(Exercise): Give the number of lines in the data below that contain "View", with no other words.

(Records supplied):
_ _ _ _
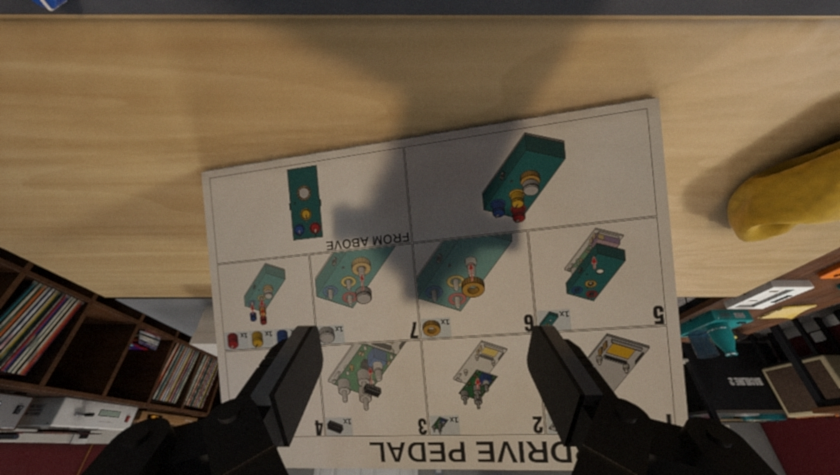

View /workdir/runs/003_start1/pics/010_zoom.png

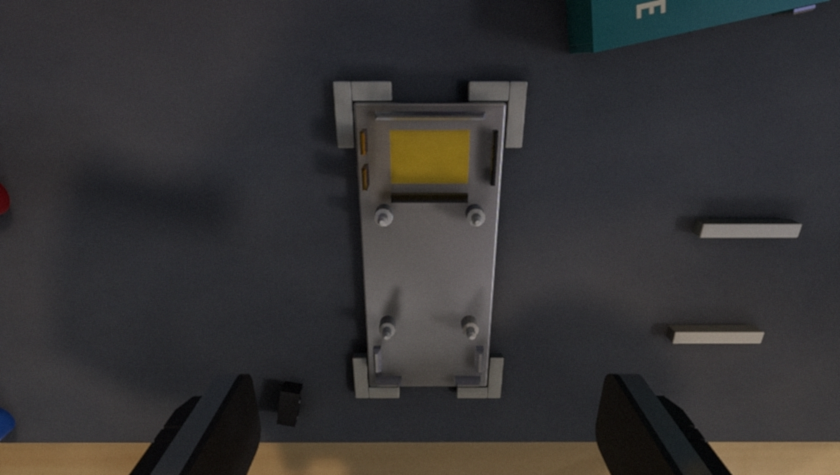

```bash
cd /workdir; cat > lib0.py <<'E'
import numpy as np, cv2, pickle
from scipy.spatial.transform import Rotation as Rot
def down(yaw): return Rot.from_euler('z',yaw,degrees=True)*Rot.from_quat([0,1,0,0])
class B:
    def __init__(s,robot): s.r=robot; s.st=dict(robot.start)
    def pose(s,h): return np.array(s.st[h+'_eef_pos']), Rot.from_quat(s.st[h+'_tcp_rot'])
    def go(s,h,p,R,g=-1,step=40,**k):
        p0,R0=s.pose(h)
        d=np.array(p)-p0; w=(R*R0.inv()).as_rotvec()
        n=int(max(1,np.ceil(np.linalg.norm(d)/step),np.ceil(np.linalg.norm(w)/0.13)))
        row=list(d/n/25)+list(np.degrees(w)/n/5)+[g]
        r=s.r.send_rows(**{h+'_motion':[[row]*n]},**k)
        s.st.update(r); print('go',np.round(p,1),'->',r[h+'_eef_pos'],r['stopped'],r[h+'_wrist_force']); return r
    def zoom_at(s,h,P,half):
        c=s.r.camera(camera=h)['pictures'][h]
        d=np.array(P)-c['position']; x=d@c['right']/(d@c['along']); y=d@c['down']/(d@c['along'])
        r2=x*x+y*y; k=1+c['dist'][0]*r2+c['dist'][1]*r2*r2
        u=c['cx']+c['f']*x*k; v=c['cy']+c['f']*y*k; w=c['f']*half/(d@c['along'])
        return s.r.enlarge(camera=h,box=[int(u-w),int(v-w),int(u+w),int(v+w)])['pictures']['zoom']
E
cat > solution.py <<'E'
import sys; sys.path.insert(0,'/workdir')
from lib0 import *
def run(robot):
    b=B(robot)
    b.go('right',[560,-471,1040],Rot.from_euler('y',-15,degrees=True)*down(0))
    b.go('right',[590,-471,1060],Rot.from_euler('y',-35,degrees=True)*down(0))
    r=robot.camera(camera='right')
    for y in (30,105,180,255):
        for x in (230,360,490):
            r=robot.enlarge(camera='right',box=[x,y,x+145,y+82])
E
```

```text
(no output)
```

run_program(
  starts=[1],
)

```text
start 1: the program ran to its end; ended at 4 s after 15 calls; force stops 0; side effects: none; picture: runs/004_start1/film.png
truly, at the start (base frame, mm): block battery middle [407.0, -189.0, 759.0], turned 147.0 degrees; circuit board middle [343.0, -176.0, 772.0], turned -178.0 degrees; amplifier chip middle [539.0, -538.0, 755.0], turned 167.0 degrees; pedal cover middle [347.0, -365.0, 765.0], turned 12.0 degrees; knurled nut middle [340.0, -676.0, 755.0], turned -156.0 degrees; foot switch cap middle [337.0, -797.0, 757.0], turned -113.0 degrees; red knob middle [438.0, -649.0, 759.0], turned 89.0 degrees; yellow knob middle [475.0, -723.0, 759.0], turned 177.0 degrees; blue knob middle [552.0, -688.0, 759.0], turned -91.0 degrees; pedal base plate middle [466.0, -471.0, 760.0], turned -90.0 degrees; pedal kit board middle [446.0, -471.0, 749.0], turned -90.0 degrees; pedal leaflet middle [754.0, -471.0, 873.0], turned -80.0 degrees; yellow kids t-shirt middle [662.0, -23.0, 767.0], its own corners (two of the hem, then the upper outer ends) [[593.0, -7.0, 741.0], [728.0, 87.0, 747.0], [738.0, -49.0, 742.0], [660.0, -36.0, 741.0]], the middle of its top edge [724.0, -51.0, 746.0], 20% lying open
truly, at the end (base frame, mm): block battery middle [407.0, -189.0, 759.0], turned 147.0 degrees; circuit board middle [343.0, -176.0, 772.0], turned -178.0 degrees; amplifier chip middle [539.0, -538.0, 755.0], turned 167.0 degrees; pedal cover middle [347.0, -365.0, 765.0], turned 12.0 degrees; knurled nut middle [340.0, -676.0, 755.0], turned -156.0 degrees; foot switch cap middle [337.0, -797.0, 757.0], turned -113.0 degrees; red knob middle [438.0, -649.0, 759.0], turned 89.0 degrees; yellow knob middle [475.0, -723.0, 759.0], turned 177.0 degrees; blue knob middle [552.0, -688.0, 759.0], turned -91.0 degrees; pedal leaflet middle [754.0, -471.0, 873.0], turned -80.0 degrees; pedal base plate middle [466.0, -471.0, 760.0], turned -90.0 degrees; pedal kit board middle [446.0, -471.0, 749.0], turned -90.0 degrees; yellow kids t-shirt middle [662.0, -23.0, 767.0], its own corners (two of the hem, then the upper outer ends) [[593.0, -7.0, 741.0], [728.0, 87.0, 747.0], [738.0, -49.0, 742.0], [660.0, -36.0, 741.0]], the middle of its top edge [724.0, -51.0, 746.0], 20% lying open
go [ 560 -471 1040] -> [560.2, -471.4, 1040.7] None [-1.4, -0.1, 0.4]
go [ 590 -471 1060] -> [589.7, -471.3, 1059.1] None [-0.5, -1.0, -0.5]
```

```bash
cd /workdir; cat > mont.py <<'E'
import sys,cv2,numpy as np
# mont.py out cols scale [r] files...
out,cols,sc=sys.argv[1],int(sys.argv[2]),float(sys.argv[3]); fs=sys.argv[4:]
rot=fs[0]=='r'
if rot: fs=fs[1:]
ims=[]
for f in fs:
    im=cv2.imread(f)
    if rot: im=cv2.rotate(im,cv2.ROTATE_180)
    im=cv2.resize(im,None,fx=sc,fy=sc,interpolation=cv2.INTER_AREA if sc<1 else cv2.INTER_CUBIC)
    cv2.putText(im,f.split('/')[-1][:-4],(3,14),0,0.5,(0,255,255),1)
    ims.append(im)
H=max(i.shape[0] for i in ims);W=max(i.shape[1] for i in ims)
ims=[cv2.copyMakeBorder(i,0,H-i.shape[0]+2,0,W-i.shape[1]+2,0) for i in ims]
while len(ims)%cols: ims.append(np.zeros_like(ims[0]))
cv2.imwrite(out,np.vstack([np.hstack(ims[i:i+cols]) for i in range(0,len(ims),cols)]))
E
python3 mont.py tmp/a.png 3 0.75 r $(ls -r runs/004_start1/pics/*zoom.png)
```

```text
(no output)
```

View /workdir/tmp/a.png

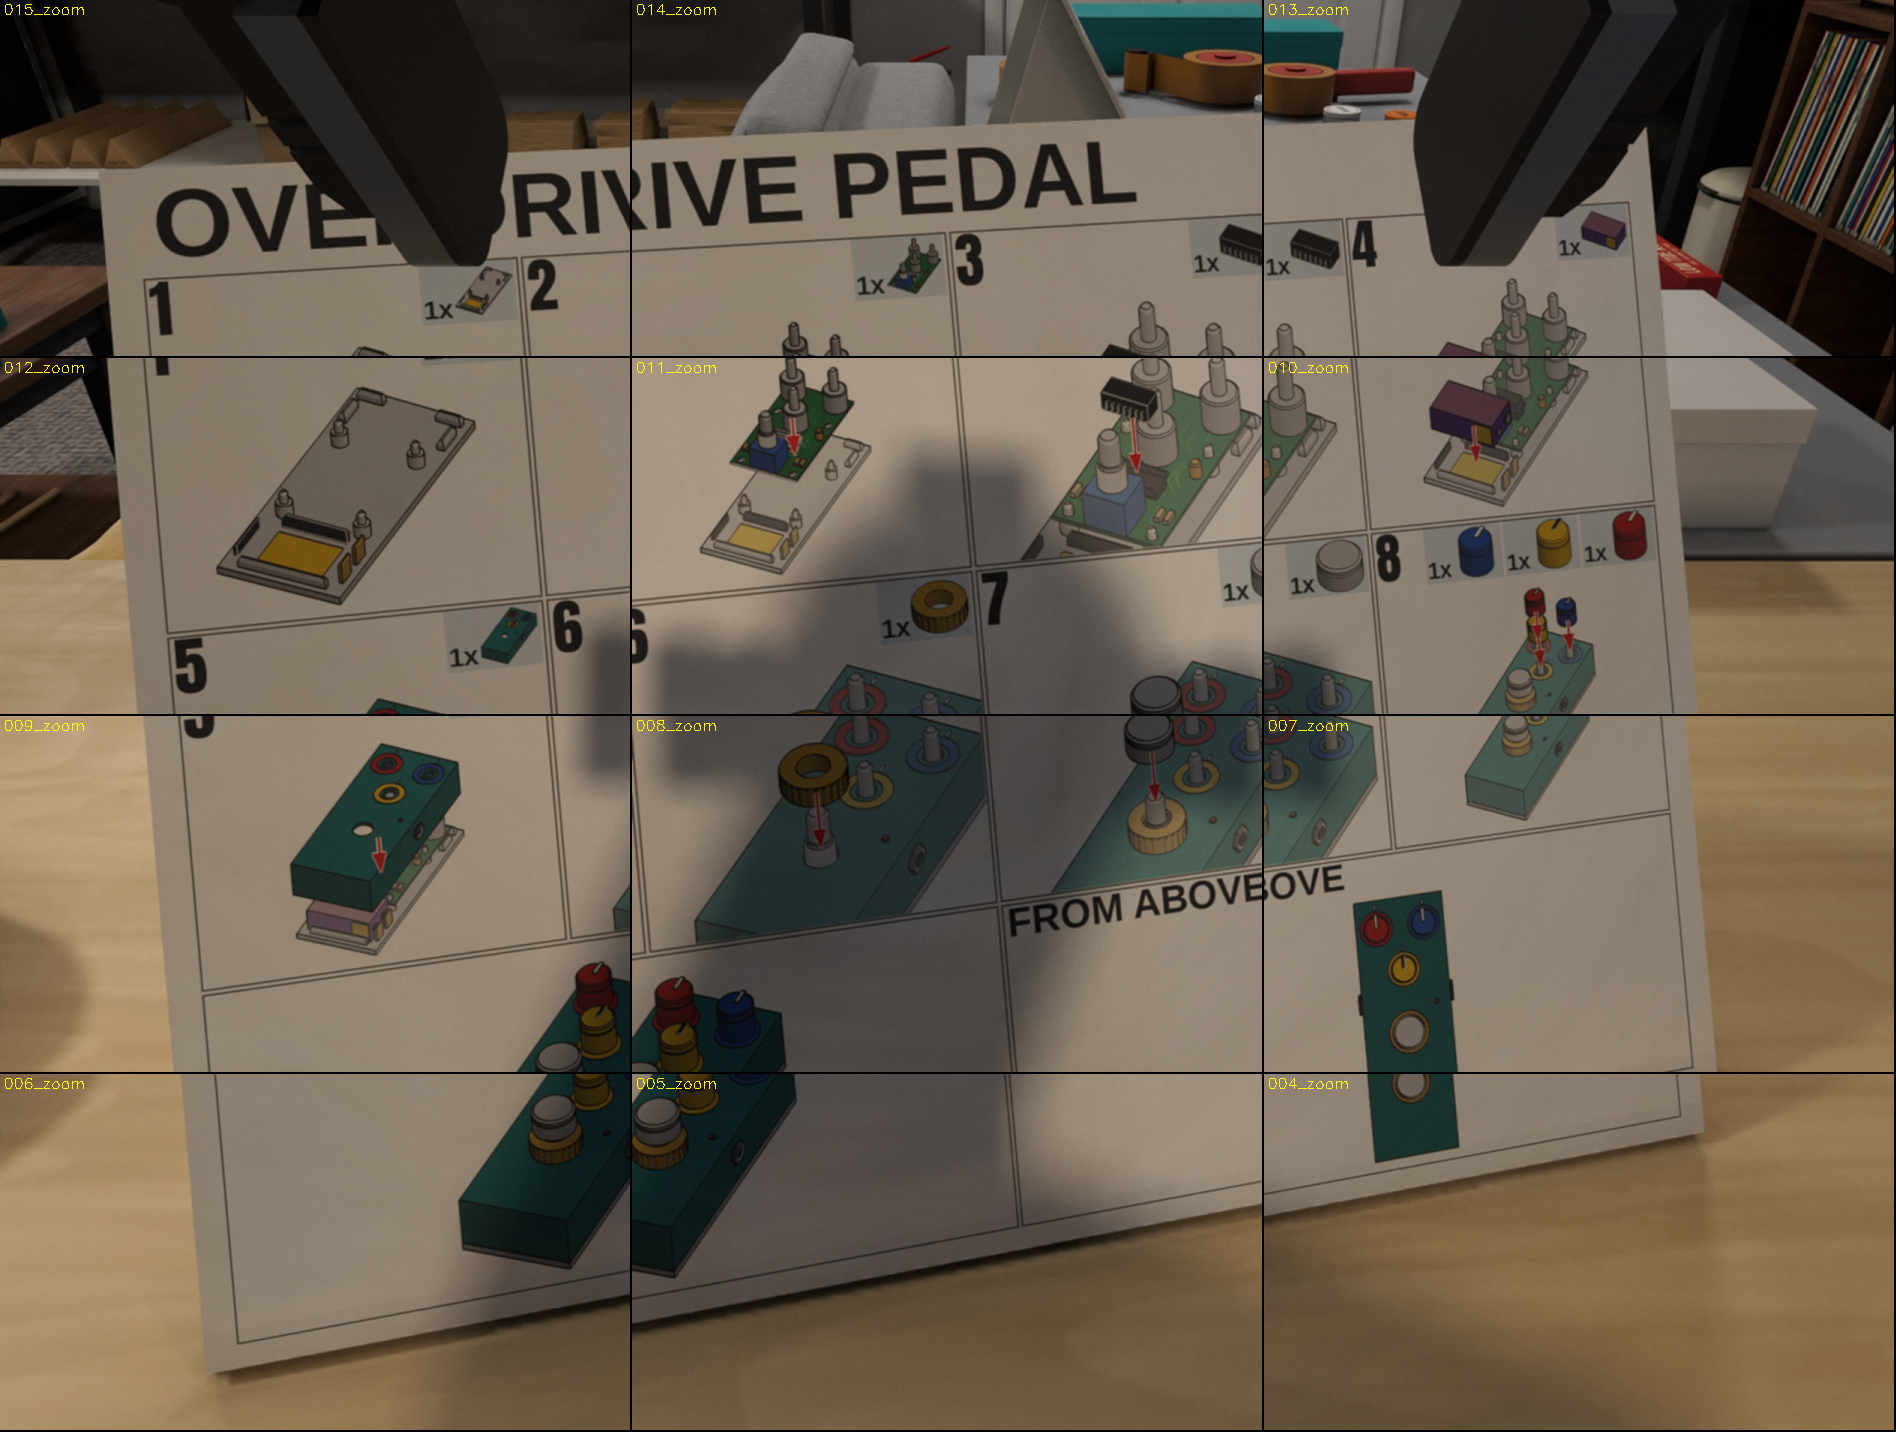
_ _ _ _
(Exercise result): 2